= Edward H. Wolfe =

Edward H. Wolfe (September 26, 1834 - August 17, 1916) was a Union Army officer during the American Civil War

Edward H. Wolfe was born April 26, 1834, at Rushville, Indiana. He attended Miami University (Ohio) and Hanover College. He was a merchant before the Civil War.

Wolfe was appointed major on the 52nd Indiana Infantry Regiment, October 25, 1861. He was promoted to lieutenant colonel, April 26, 1862, and colonel, September 19, 1862. He commanded Brigade 3, Division 3, XVI Corps (Union Army), Army of the Tennessee between January 25, 1864, and February 28, 1864, between May 21, 1864, and September 2, 1864 and between October 1864 and December 5, 1864. He commanded Brigade 3, Division 2, Detachment of XVI Corps in the Department of the Cumberland from December 5, 1864, to February 18, 1865. He was mustered out of the volunteers on January 31, 1865.

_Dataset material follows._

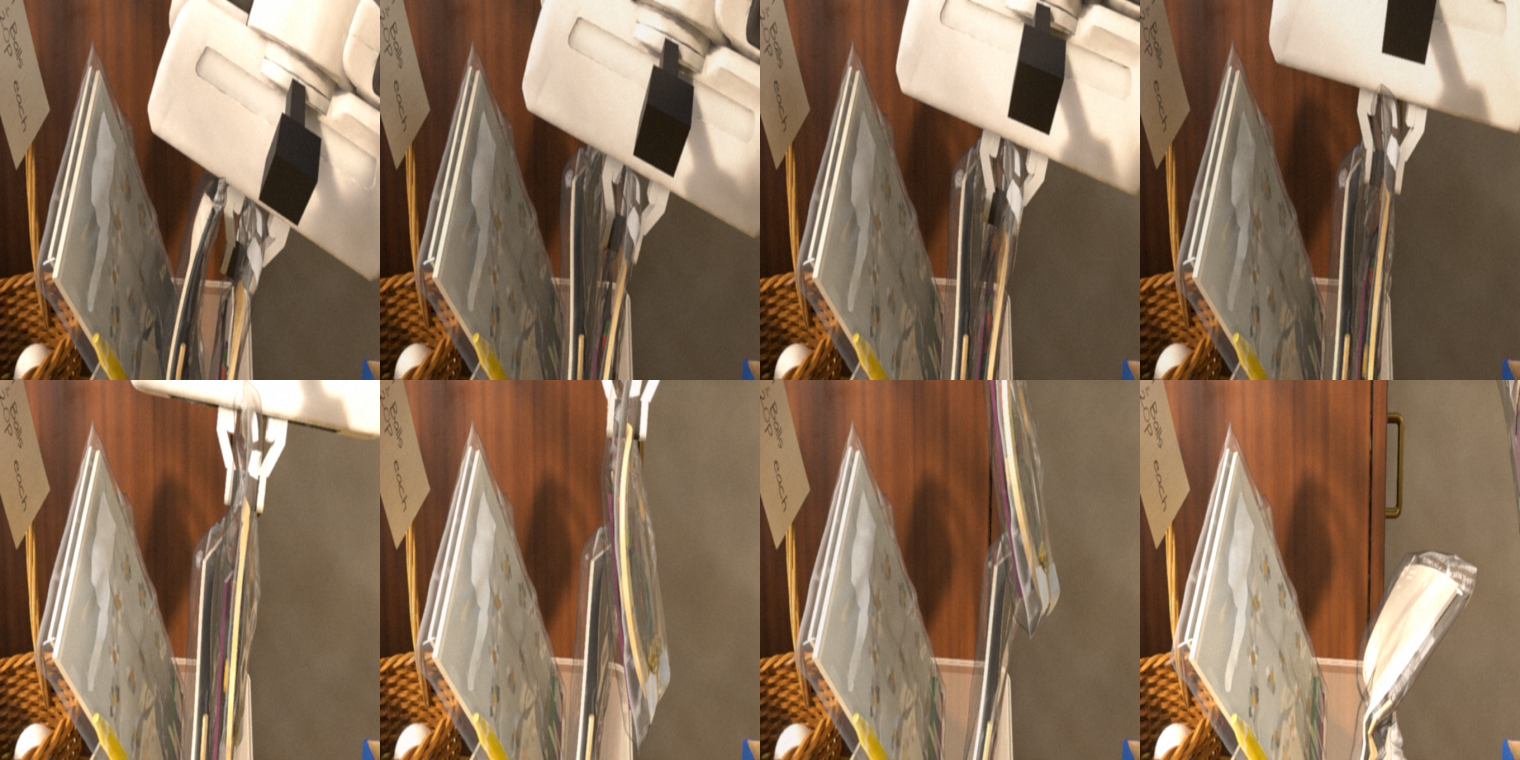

On June 27, 1868, President Andrew Johnson nominated Wolfe for appointment to the grade of brevet brigadier general of volunteers, to rank from March 13, 1865, for his service at the Battle of Nashville, and the United States Senate confirmed the appointment on July 18, 1868.

After the war, Wolfe was Indiana State Auditor from 1881 until 1883.

Edward H. Wolfe died at Rushville, Indiana on August 17, 1916. He was buried at East Hill Cemetery (Rushville, Indiana).